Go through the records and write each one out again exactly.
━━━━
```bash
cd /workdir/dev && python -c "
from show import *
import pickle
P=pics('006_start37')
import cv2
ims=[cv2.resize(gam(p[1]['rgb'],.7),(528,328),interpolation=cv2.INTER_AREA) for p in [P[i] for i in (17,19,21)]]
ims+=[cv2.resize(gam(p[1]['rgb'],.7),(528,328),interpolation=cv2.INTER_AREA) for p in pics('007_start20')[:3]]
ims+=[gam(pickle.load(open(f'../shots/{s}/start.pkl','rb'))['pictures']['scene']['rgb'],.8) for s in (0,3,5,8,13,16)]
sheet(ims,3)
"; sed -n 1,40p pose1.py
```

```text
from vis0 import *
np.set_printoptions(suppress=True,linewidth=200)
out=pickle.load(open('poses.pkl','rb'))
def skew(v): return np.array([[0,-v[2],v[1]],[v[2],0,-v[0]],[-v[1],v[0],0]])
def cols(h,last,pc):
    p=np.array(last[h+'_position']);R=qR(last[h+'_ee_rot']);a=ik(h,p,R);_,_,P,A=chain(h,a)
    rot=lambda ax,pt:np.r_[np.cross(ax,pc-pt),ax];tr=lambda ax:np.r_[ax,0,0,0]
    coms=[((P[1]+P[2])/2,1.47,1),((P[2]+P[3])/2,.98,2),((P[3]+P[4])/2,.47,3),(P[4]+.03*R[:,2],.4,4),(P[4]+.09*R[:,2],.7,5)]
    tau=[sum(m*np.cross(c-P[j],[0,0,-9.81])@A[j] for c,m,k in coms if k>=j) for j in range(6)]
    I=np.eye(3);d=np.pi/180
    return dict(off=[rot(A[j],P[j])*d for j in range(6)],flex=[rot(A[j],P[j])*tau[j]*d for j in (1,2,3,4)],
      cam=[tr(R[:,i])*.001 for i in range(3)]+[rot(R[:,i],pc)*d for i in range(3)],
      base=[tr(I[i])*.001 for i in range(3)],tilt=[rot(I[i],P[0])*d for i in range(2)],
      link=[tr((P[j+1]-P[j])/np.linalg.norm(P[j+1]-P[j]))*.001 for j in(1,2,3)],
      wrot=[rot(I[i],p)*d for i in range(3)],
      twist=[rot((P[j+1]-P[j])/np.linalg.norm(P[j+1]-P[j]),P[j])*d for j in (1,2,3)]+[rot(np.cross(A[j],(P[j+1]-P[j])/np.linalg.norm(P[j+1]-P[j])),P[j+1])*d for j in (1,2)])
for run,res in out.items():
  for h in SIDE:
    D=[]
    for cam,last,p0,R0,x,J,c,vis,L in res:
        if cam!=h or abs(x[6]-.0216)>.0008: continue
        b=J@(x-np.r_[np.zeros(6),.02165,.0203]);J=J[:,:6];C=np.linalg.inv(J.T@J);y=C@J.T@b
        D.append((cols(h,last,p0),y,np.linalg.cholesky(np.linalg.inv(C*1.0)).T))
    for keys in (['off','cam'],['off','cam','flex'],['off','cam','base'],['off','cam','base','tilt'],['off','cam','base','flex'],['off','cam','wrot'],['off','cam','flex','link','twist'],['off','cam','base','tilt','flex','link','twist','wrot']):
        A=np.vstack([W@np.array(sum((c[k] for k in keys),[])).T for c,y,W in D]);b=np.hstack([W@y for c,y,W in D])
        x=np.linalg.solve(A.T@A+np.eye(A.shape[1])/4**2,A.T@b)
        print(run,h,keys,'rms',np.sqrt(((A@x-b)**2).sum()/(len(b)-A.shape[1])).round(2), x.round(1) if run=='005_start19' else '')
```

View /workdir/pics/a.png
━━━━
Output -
```bash
cd /workdir/dev && python -c "
from show import *
import pickle
P=pics('006_start37')
import cv2
ims=[cv2.resize(gam(p[1]['rgb'],.7),(528,328),interpolation=cv2.INTER_AREA) for p in [P[i] for i in (17,19,21)]]
ims+=[cv2.resize(gam(p[1]['rgb'],.7),(528,328),interpolation=cv2.INTER_AREA) for p in pics('007_start20')[:3]]
ims+=[gam(pickle.load(open(f'../shots/{s}/start.pkl','rb'))['pictures']['scene']['rgb'],.8) for s in (0,3,5,8,13,16)]
sheet(ims,3)
"; sed -n 1,40p pose1.py
```

```text
from vis0 import *
np.set_printoptions(suppress=True,linewidth=200)
out=pickle.load(open('poses.pkl','rb'))
def skew(v): return np.array([[0,-v[2],v[1]],[v[2],0,-v[0]],[-v[1],v[0],0]])
def cols(h,last,pc):
    p=np.array(last[h+'_position']);R=qR(last[h+'_ee_rot']);a=ik(h,p,R);_,_,P,A=chain(h,a)
    rot=lambda ax,pt:np.r_[np.cross(ax,pc-pt),ax];tr=lambda ax:np.r_[ax,0,0,0]
    coms=[((P[1]+P[2])/2,1.47,1),((P[2]+P[3])/2,.98,2),((P[3]+P[4])/2,.47,3),(P[4]+.03*R[:,2],.4,4),(P[4]+.09*R[:,2],.7,5)]
    tau=[sum(m*np.cross(c-P[j],[0,0,-9.81])@A[j] for c,m,k in coms if k>=j) for j in range(6)]
    I=np.eye(3);d=np.pi/180
    return dict(off=[rot(A[j],P[j])*d for j in range(6)],flex=[rot(A[j],P[j])*tau[j]*d for j in (1,2,3,4)],
      cam=[tr(R[:,i])*.001 for i in range(3)]+[rot(R[:,i],pc)*d for i in range(3)],
      base=[tr(I[i])*.001 for i in range(3)],tilt=[rot(I[i],P[0])*d for i in range(2)],
      link=[tr((P[j+1]-P[j])/np.linalg.norm(P[j+1]-P[j]))*.001 for j in(1,2,3)],
      wrot=[rot(I[i],p)*d for i in range(3)],
      twist=[rot((P[j+1]-P[j])/np.linalg.norm(P[j+1]-P[j]),P[j])*d for j in (1,2,3)]+[rot(np.cross(A[j],(P[j+1]-P[j])/np.linalg.norm(P[j+1]-P[j])),P[j+1])*d for j in (1,2)])
for run,res in out.items():
  for h in SIDE:
    D=[]
    for cam,last,p0,R0,x,J,c,vis,L in res:
        if cam!=h or abs(x[6]-.0216)>.0008: continue
        b=J@(x-np.r_[np.zeros(6),.02165,.0203]);J=J[:,:6];C=np.linalg.inv(J.T@J);y=C@J.T@b
        D.append((cols(h,last,p0),y,np.linalg.cholesky(np.linalg.inv(C*1.0)).T))
    for keys in (['off','cam'],['off','cam','flex'],['off','cam','base'],['off','cam','base','tilt'],['off','cam','base','flex'],['off','cam','wrot'],['off','cam','flex','link','twist'],['off','cam','base','tilt','flex','link','twist','wrot']):
        A=np.vstack([W@np.array(sum((c[k] for k in keys),[])).T for c,y,W in D]);b=np.hstack([W@y for c,y,W in D])
        x=np.linalg.solve(A.T@A+np.eye(A.shape[1])/4**2,A.T@b)
        print(run,h,keys,'rms',np.sqrt(((A@x-b)**2).sum()/(len(b)-A.shape[1])).round(2), x.round(1) if run=='005_start19' else '')
```

View /workdir/pics/a.png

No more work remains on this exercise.